Elizabeth was texting Charlotte directions to their vacation rental.
She and Mary were joining them tomorrow for the rest of their stay in the Lake District.
They rented a stunning house on its own grounds with amazing views over Lake Windemere.
She and Sandra were on a multi-level deck in the sunshine while Darcy and Georgiana walked to Ambleside.
She set down her phone and held out her hand, which Sandra clutched with both of hers and tugged close. “Miss Sheryl’s engagement ring is a big diamond.”
“I have a diamond in mine, right in the middle. Do you remember what the stones spell?” The first letter of each gem of the cluster ring spelled a term of endearment.
“‘Dearest,’ because you’re Daddy’s most dear person. But I’m his second.”
She laughed. “Yes, you’re very dear to him, too. Daddy had this ring made for me and it became my engagement ring because he wanted me to know how dear I am to him.”
“Like how you got him that keychain with your eye because Daddy always says you have pretty eyes?”
“Sort of, but Daddy’s gift is more special.” When she went to London with Charlotte last year, she found a studio that did high-resolution iris photography and had a small keychain with only her eye made as a present for Darcy.
“You and Daddy really love each other.” It was a statement, not a question, and Elizabeth agreed. “When did you know you wanted to marry Daddy?”
Probably when she spilled candle wax on herself in 1811 and he rushed forward to help her and they held hands in the dark.
That was the moment she realised how much his fated death would absolutely wreck her.
She had wanted to tell him his future, hoping he could change it, but he was too honourable to ask about his destiny.
But she couldn’t tell her seven-year-old daughter that she was sure she loved a man enough to marry him after knowing him for only three months, when they had no way to be together, and before they were in a defined relationship.

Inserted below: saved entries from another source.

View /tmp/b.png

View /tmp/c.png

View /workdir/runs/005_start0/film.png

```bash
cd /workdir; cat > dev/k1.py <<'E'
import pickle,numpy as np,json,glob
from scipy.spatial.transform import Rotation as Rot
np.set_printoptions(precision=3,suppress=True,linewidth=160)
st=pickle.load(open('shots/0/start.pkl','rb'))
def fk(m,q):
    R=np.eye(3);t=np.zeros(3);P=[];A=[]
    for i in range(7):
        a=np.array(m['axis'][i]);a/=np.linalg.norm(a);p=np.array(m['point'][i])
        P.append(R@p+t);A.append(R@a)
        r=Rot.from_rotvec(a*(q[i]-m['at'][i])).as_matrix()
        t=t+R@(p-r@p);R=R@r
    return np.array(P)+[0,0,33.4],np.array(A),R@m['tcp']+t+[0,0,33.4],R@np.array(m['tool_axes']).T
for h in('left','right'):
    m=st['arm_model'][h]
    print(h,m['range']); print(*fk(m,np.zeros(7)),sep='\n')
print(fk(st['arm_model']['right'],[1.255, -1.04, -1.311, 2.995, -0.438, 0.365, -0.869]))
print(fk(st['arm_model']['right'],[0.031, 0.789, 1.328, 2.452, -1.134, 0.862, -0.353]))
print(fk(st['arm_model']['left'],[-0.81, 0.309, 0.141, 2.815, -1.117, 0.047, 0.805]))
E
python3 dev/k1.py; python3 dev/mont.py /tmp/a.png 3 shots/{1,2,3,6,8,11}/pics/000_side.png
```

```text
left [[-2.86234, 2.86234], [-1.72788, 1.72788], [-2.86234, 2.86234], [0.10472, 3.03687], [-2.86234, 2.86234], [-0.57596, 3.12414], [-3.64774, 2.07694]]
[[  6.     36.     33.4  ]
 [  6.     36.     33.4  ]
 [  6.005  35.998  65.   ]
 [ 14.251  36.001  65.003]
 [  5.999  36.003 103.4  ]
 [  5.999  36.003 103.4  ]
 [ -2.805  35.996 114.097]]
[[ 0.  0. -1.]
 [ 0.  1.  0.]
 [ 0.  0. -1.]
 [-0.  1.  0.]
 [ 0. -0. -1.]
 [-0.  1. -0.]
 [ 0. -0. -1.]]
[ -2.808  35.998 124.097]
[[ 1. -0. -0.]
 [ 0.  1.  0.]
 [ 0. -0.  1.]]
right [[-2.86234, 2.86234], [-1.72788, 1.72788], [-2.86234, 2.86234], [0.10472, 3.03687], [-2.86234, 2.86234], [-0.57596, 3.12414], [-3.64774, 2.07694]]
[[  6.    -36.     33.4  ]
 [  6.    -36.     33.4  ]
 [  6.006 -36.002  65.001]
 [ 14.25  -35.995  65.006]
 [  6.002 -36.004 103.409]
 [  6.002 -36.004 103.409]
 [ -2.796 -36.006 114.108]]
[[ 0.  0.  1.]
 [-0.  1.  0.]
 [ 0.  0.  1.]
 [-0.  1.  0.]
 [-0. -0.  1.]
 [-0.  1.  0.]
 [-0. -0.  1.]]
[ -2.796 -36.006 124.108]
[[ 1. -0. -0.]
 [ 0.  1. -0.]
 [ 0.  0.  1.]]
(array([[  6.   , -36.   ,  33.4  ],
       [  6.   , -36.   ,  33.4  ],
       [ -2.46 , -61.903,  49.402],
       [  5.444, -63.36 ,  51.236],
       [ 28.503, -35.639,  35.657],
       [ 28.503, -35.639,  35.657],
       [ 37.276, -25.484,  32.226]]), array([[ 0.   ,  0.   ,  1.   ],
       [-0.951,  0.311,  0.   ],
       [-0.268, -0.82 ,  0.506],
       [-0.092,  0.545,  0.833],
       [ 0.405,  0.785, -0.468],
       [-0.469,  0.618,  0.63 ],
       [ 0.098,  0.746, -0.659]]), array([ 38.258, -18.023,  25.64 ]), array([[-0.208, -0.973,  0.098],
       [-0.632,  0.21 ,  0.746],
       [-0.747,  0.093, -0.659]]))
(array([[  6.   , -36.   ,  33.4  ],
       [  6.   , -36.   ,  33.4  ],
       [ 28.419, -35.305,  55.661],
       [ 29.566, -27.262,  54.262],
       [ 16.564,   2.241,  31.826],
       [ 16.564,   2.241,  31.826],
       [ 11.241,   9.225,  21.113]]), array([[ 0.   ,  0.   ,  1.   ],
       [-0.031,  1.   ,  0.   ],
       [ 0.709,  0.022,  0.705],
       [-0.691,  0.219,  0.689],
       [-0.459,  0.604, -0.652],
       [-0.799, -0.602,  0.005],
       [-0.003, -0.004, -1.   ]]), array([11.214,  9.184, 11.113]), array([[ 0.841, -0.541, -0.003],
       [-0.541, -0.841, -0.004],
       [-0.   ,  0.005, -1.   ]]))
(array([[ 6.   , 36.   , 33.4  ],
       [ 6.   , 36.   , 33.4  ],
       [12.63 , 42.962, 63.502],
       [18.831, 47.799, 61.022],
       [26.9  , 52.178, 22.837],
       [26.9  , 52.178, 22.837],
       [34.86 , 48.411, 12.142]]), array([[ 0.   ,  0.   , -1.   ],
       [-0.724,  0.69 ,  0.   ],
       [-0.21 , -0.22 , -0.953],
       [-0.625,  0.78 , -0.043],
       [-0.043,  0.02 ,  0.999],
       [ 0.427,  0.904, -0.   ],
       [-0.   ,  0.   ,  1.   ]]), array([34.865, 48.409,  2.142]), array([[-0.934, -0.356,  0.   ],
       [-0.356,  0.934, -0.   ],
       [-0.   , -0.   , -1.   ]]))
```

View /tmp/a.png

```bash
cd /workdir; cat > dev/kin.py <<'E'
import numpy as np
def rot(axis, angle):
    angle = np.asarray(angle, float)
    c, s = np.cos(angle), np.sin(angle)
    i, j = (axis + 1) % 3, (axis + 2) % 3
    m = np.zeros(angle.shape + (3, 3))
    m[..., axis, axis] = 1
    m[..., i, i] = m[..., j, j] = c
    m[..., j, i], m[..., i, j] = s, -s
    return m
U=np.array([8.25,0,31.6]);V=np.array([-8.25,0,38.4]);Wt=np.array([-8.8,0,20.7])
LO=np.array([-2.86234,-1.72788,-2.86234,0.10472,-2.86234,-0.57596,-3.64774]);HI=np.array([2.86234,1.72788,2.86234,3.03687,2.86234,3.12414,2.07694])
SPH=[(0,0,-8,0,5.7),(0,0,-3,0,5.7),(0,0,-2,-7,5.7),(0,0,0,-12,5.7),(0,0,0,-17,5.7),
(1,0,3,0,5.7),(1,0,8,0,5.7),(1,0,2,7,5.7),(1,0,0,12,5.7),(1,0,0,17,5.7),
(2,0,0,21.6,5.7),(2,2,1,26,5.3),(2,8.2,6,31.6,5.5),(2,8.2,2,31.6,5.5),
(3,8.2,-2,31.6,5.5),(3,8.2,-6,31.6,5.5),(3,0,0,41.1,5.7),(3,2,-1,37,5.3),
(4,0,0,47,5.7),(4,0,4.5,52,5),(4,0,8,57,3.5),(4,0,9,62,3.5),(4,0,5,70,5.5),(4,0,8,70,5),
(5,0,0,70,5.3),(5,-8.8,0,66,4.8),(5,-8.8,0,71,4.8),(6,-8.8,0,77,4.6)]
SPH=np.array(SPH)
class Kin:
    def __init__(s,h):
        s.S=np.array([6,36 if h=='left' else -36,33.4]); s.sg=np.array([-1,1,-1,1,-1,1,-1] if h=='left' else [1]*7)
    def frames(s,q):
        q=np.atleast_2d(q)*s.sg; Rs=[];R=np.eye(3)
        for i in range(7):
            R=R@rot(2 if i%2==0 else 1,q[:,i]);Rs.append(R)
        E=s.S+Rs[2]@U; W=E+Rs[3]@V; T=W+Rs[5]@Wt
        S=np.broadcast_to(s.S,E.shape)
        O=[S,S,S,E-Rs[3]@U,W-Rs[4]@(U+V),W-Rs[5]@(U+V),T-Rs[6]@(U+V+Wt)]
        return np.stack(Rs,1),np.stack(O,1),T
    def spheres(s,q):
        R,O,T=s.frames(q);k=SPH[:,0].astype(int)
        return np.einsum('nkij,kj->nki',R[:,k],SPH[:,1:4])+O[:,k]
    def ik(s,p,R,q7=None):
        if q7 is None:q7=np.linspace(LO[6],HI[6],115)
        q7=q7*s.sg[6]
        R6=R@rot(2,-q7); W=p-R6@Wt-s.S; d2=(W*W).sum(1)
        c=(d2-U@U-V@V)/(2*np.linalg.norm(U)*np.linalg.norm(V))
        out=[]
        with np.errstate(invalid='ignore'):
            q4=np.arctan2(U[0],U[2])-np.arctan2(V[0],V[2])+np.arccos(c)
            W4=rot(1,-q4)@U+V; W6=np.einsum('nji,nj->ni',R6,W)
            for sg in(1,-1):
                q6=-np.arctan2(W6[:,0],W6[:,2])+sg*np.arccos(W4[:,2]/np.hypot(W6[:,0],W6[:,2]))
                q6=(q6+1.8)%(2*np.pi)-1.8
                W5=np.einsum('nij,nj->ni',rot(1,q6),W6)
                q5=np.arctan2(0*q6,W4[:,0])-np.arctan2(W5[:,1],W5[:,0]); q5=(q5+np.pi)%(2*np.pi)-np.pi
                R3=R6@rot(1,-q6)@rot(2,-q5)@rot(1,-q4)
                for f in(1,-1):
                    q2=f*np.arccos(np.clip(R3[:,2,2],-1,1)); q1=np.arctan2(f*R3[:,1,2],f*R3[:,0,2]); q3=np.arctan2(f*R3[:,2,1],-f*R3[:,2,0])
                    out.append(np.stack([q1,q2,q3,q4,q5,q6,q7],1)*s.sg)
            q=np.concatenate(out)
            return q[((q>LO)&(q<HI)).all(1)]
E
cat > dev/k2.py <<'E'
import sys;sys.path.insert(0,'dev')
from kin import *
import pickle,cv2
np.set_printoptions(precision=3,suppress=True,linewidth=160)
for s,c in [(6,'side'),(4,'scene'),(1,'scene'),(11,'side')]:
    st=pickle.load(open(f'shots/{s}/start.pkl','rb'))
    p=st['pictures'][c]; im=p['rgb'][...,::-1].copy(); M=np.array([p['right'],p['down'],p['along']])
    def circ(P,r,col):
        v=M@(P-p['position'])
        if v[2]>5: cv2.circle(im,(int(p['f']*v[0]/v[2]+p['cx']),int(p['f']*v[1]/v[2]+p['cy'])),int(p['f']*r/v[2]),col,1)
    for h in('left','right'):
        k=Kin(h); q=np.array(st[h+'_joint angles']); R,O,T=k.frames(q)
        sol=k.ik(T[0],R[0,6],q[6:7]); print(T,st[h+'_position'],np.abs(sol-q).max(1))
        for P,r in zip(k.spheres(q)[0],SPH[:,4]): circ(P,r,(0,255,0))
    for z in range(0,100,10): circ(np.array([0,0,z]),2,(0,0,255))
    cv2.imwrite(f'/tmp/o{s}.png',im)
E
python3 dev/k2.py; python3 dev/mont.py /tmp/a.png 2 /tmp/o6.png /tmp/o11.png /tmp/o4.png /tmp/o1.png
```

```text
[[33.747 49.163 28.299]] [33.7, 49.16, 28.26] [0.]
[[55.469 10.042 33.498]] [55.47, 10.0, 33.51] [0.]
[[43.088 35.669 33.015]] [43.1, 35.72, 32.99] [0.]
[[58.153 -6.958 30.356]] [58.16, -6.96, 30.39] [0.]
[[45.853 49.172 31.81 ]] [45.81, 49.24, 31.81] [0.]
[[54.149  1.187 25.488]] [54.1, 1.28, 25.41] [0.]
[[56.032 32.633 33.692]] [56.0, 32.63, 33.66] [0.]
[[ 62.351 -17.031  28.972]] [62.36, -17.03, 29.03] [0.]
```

“Well, it took a long time, like six months, for us to really get to know each other. But we loved each other for a while before we actually said ‘I love you’ and talked about getting married. Two years went by between the time we met and when we decided to get married.”
They had both known the other loved them, even though neither said the words. Nearly the entire time they were together in 2011, they had felt what was certainly a timeless love. She just didn’t think there was a way for her to be happy in his time, and she never thought he would return to hers.
Maybe she shouldn’t be so astonished Darcy chose a life in exile two hundred years out of his time for her.
The bond between them was the deepest relationship of her life, and he was right that he thrived here.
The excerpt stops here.